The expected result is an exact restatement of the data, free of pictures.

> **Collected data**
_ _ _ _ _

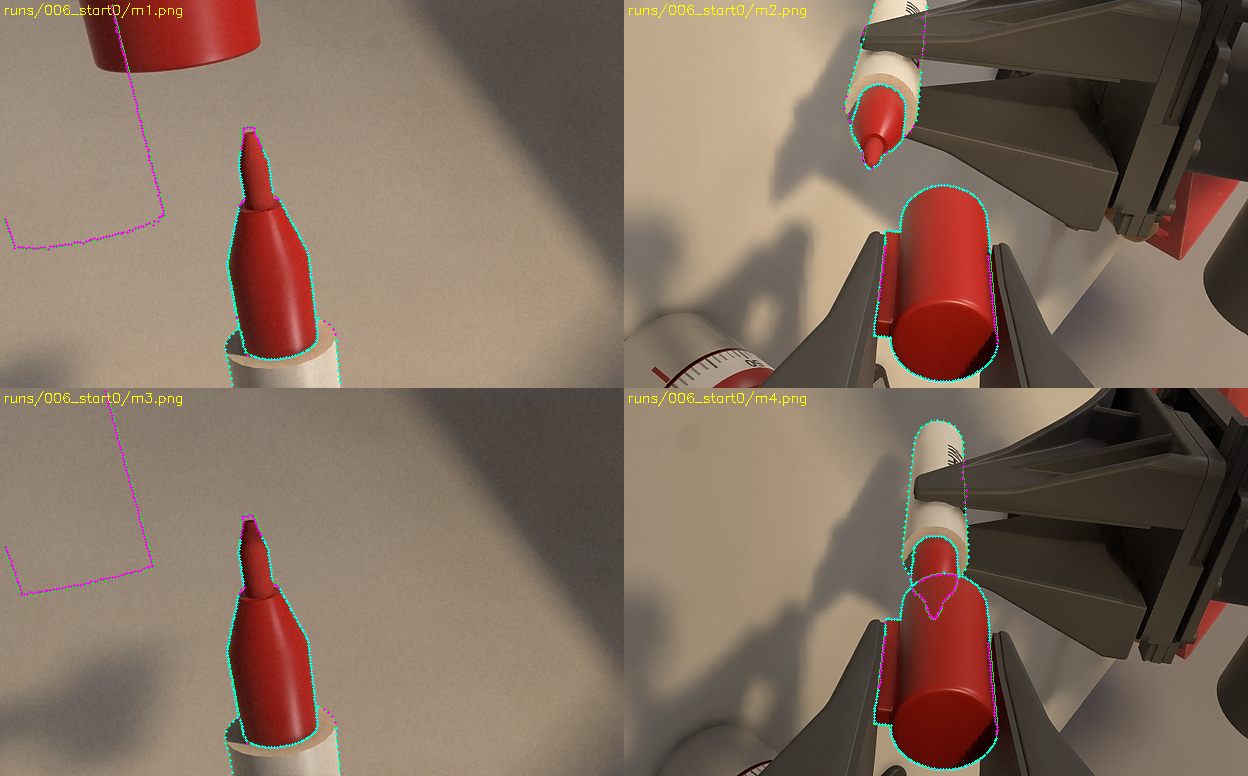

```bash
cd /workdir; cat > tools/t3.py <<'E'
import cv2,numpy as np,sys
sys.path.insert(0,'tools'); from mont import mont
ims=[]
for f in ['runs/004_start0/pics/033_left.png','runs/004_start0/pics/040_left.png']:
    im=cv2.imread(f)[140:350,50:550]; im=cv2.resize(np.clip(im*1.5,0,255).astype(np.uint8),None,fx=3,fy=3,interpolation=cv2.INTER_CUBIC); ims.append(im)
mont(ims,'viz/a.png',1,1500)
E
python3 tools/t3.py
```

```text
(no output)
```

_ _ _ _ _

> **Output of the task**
```bash
cd /workdir; cat > tools/t3.py <<'E'
import cv2,numpy as np,sys
sys.path.insert(0,'tools'); from mont import mont
ims=[]
for f in ['runs/004_start0/pics/033_left.png','runs/004_start0/pics/040_left.png']:
    im=cv2.imread(f)[140:350,50:550]; im=cv2.resize(np.clip(im*1.5,0,255).astype(np.uint8),None,fx=3,fy=3,interpolation=cv2.INTER_CUBIC); ims.append(im)
mont(ims,'viz/a.png',1,1500)
E
python3 tools/t3.py
```

```text
(no output)
```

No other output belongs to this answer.